The average results of the repeated simulations are presented in Table 3. As can be seen, the proposed energy-optimal path planning method shows greatly improved performance over the traditional ACO algorithm in all three evaluation factors, especially the one without simulating the drift characteristic. It outperforms the traditional ACO algorithm by reducing the path length and climbing and descending rate by more than 6.4% and 39.1%, and increasing the minimum turning angle by more than 14.3%.

Such improvements are achieved by employing the energy consumption model feng(U) during the optimization process. The one with drift characteristic also has better performance over the traditional ACO algorithm.
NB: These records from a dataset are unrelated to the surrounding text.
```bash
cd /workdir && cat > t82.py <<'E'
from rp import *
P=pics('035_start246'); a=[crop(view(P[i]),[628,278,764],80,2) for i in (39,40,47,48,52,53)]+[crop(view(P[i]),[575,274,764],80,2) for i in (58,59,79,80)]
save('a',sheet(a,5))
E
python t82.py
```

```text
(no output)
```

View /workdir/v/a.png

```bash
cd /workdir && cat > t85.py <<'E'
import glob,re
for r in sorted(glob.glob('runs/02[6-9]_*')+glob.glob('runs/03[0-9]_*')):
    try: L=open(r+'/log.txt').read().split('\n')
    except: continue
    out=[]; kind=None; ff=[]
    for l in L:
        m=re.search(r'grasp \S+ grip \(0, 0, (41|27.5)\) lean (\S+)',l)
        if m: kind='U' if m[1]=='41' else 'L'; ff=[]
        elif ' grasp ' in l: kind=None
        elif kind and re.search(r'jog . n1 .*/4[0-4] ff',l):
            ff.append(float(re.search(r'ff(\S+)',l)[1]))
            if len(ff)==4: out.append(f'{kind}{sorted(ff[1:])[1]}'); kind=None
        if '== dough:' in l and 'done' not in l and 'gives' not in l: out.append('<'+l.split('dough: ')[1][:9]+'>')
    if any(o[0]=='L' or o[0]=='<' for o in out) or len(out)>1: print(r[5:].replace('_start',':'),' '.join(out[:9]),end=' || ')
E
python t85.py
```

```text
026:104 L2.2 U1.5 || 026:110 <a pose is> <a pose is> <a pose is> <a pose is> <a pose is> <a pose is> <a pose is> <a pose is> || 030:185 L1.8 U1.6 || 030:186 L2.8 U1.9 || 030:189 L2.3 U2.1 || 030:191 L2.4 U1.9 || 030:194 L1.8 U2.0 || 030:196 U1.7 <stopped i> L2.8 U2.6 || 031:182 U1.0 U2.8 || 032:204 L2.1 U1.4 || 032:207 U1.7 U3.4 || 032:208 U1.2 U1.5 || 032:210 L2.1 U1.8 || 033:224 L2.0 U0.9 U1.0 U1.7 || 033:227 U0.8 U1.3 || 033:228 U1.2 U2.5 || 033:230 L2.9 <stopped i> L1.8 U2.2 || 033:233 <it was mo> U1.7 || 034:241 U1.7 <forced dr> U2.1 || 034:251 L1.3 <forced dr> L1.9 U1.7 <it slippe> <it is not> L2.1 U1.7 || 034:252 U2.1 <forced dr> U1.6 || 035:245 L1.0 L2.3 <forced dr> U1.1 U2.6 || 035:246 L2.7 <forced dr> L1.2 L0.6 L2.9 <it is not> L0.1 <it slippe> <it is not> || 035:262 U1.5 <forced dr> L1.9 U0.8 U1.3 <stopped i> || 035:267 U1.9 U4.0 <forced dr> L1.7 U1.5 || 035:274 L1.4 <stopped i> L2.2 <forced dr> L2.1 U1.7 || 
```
However, compared with the one without drift characteristic, the planned path slightly degrades, which is reasonable and unavoidable when the ants are given the ability to randomly deviate from the planned path.

6.3. Grid Size Experiments

In addition, we verify the performances of the proposed algorithm when the planning space is divided into 20 × 20 × 10 grids or 40 × 40 × 20 grids. As displayed in Table 4, the proposed path planning algorithm in finer division space shows improved performance in terms of all three evaluation factors, which means better accuracy and lower power consumption. However, the computing time is many times longer than the former, which means worse real-time performance. Therefore, appropriate grid size should be set to weigh these two factors for practical application.

7. Conclusions

This paper proposes an energy-optimal 3D path planning algorithm for indoor flying MAV which deals with the problem of motion uncertainty in the process of path planning and relaxes the limitation of making routing decisions. Numerical experiments results demonstrate its effectiveness and optimal performances. Our algorithm reduces the path length and climbing and descending rate by more than 6.4% and 39.1%, increasing the minimum turning angle by more than 14.3%. For future work, extension of this method to plan missions for multiple MAVs is considered.

Data Availability

The data used to support the findings of this study are available from the corresponding author upon request.

Conflicts of Interest

The authors declare that there are no conflicts of interest regarding the publication of this paper.

Acknowledgments

This work was supported in part by the National Natural Science Foundation of China (62002104), the Hubei Province Natural Science Foundation of China (2018CFC900 and 2019CFB191), the 2020 Opening fund for Hubei Key Laboratory of Intelligent Vision Based Monitoring for Hydroelectric Engineering (2020SDSJ06), and the Construction fund for Hubei Key Laboratory of Intelligent Vision Based Monitoring for Hydroelectric Engineering (2019ZYYD007).